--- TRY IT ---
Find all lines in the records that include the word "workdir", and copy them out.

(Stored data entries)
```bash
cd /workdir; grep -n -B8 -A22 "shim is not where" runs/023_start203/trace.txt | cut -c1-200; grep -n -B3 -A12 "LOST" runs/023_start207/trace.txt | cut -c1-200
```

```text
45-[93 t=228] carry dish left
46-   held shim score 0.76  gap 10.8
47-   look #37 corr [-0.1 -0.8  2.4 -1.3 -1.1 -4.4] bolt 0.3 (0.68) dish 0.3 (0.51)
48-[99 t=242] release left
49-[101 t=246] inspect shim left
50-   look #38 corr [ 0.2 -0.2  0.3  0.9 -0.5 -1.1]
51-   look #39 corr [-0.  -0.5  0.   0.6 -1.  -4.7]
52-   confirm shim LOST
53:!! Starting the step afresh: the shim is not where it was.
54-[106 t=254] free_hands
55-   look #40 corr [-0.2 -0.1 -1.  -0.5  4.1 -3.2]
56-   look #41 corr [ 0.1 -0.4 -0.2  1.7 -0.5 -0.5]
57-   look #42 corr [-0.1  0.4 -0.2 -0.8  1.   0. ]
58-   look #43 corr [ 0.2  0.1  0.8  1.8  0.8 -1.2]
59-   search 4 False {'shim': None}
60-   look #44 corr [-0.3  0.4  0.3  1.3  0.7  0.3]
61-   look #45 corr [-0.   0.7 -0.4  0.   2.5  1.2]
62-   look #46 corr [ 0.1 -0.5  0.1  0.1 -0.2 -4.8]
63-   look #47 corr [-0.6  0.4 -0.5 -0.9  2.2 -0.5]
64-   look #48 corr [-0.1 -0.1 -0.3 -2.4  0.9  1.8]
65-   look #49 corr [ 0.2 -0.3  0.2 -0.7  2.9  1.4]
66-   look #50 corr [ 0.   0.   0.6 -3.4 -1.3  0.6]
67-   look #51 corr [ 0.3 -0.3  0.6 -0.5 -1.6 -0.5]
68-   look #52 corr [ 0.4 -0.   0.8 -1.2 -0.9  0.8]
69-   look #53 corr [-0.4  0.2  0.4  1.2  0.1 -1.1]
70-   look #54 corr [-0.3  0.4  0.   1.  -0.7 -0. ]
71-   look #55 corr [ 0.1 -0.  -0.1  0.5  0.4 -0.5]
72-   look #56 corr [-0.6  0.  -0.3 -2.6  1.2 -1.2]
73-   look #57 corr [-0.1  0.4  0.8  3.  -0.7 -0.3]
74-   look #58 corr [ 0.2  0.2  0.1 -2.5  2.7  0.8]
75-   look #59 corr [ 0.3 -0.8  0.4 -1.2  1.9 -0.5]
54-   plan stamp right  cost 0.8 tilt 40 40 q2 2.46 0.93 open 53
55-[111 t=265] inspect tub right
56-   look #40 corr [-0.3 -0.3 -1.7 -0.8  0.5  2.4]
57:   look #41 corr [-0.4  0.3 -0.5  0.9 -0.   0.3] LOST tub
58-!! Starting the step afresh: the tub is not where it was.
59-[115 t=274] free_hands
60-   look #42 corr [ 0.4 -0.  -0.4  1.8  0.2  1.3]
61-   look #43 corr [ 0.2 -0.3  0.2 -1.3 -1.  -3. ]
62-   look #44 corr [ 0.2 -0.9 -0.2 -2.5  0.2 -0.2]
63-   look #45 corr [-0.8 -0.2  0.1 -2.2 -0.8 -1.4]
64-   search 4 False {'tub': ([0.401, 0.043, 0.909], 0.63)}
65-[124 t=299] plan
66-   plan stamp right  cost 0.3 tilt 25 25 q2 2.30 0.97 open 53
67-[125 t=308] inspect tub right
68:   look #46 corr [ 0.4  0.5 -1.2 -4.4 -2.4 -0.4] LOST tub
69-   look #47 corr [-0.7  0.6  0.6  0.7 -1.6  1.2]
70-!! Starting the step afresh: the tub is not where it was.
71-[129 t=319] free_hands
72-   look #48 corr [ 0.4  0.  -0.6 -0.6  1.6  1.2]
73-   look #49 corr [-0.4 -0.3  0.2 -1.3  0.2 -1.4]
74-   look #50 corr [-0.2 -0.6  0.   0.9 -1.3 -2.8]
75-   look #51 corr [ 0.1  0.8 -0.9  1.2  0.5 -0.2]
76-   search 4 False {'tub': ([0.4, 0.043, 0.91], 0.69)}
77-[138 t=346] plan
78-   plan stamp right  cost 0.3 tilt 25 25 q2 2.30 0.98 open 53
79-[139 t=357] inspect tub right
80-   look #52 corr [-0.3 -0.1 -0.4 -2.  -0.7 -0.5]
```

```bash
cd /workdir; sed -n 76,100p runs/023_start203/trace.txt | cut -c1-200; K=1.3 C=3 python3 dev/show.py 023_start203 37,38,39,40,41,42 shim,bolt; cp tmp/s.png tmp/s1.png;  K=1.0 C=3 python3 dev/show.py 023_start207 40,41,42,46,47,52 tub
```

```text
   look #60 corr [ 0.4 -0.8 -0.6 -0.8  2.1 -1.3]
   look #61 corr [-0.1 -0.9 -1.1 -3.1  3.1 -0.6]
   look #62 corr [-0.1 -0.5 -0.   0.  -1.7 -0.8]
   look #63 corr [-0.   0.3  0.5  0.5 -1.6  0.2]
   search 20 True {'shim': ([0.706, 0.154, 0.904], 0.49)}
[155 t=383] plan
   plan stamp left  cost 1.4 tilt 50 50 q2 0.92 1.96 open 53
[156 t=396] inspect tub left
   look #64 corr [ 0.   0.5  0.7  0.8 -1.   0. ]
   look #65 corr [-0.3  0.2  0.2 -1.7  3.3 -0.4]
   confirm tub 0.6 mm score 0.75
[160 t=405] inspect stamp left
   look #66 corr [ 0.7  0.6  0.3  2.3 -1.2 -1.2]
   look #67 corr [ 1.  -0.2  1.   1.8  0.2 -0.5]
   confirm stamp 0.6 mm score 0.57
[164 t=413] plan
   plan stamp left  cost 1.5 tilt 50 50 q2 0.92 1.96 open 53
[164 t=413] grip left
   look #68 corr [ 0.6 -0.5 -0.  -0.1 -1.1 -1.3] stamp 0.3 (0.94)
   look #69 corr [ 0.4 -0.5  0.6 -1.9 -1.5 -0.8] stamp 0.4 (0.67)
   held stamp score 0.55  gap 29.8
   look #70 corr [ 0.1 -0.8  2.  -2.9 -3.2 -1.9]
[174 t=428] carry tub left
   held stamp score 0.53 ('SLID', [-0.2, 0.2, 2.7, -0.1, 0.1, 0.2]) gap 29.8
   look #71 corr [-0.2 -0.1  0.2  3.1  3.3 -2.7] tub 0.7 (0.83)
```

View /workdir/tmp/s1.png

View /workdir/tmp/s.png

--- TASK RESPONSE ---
cd /workdir; grep -n -B8 -A22 "shim is not where" runs/023_start203/trace.txt | cut -c1-200; grep -n -B3 -A12 "LOST" runs/023_start207/trace.txt | cut -c1-200
cd /workdir; sed -n 76,100p runs/023_start203/trace.txt | cut -c1-200; K=1.3 C=3 python3 dev/show.py 023_start203 37,38,39,40,41,42 shim,bolt; cp tmp/s.png tmp/s1.png;  K=1.0 C=3 python3 dev/show.py 023_start207 40,41,42,46,47,52 tub
View /workdir/tmp/s1.png
View /workdir/tmp/s.png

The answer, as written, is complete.